What is the Model Context Protocol (MCP)?
The Model Context Protocol (MCP) is an open-source standard designed to connect LLMs to data sources, developer tools, and external environments. MCP establishes a bidirectional communication channel between client applications (like Cursor, Claude Desktop, or custom agent systems) and servers hosting data or capabilities. Standardizing instructions via SKILL.md enables LLMs to query databases, read local files, execute terminal commands, and integrate third-party APIs. SkillMD allows you to find ready-to-run MCP servers and prompt instructions for various occupations and technical tasks.
The Structure of a Professional SKILL.md File
A valid SKILL.md configuration is designed to be easily read by humans and parsed by LLMs. It contains precise system instructions, trigger conditions, required parameters, and execution examples. Below is the typical architectural blueprint of a professional agent skill:
- Metadata & Core Scope: Declares the name of the skill, author details, target models, and a description of the capability.

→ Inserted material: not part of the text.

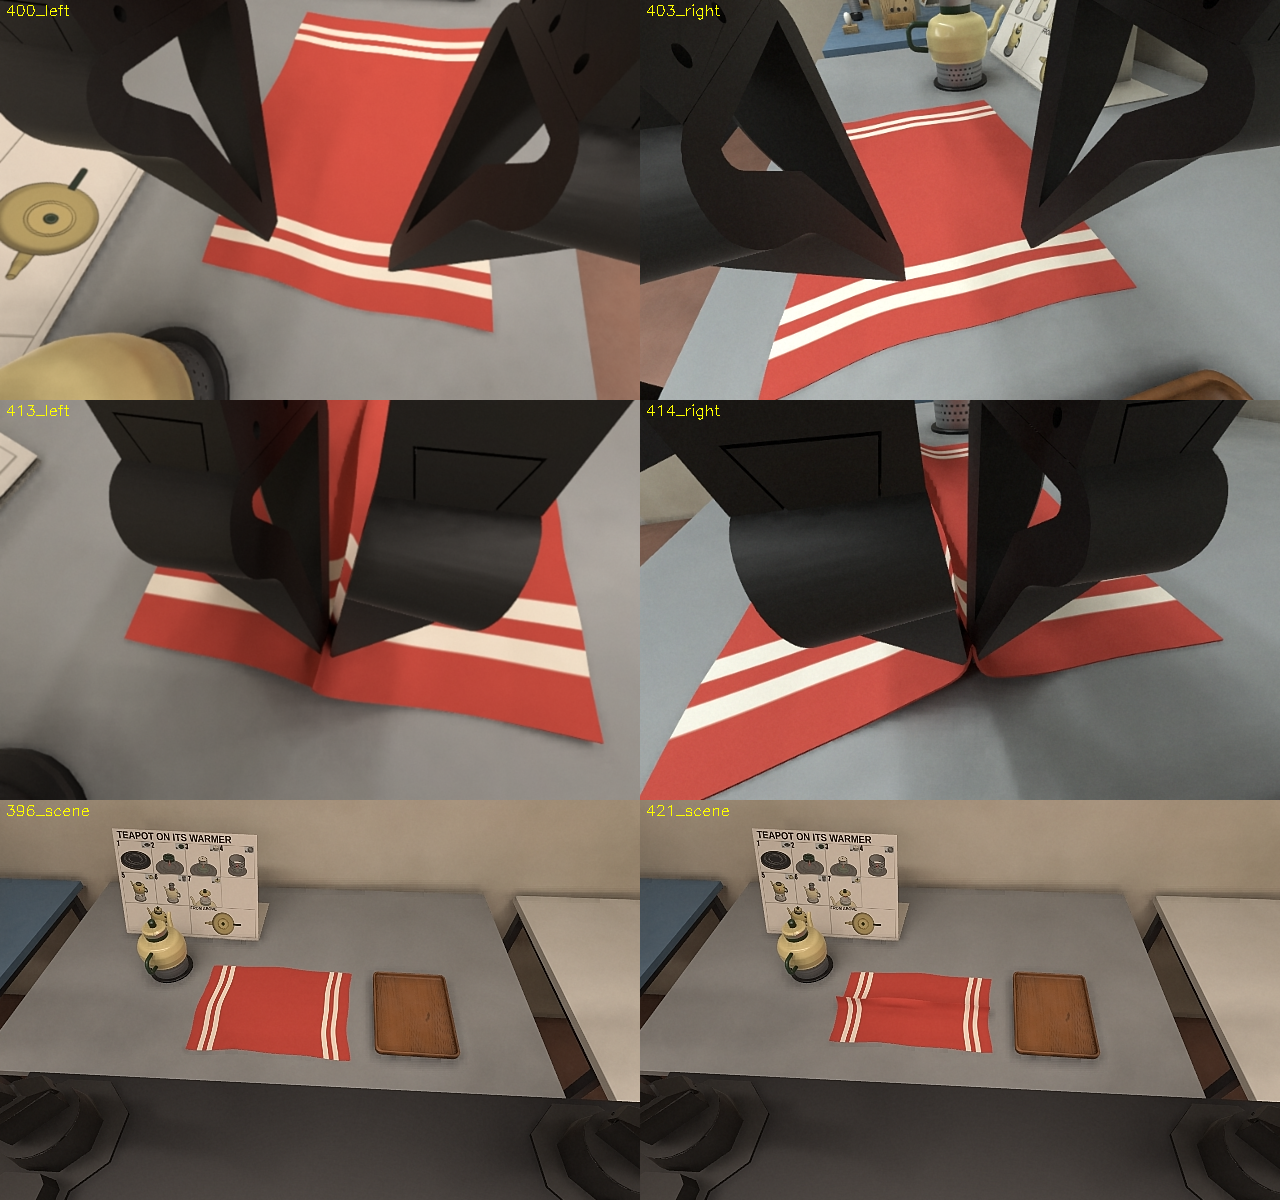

- Triggers & Intent Detection: Details semantic triggers that help the agent decide when to invoke this skill.
- System Prompts: Explicit system-level instructions that direct the agent's behavior, personality, safety guardrails, and formatting preferences.
- Capabilities & Tools: Lists the files, databases, or APIs the agent must access to complete the tasks.
- Few-Shot Examples: Demonstrates real inputs and outputs, helping the model generalize behavior through in-context learning.
Optimizing Agent Workflows for Modern LLMs
Writing effective agent skills requires deep knowledge of prompt engineering. With the release of advanced reasoning models like Claude 3.5 Sonnet, ChatGPT o1, and DeepSeek-V3, prompt templates must focus on structured thinking. Developers are encouraged to use XML tags (e.g., <thought>, <context>, and <rules>) to isolate execution boundaries. Standardized prompts prevent agents from suffering from context drift, ensuring that long-running tasks remain aligned with the initial system parameters.
Exploring by SOC Occupations and Creator Profiles
What makes SkillMD unique is its taxonomy. Instead of simple text search, we parse and organize files according to the Standard Occupational Classification (SOC) system. This means you can discover skills written for Computer and Mathematical roles, Business and Financial operations, Legal, Design, and and Educational Instruction fields. By tracking creator profiles, developers can study how different teams organize their custom instructions, compare version updates, and fork public configs for specialized enterprise use cases.
SkillMD operates as a high-performance index running on a fast Go backend and a highly responsive Astro SSR frontend. All search queries execute in milliseconds, featuring smart debouncing to prevent multiple API requests while keeping user data secure. Join our community of developers to standardize your AI agent instructions and optimize your LLM prompting workflows today.
Frequently Asked Questions
A practical guide to agent skills: what they are, how to inspect them, and how SkillMD helps you explore the ecosystem.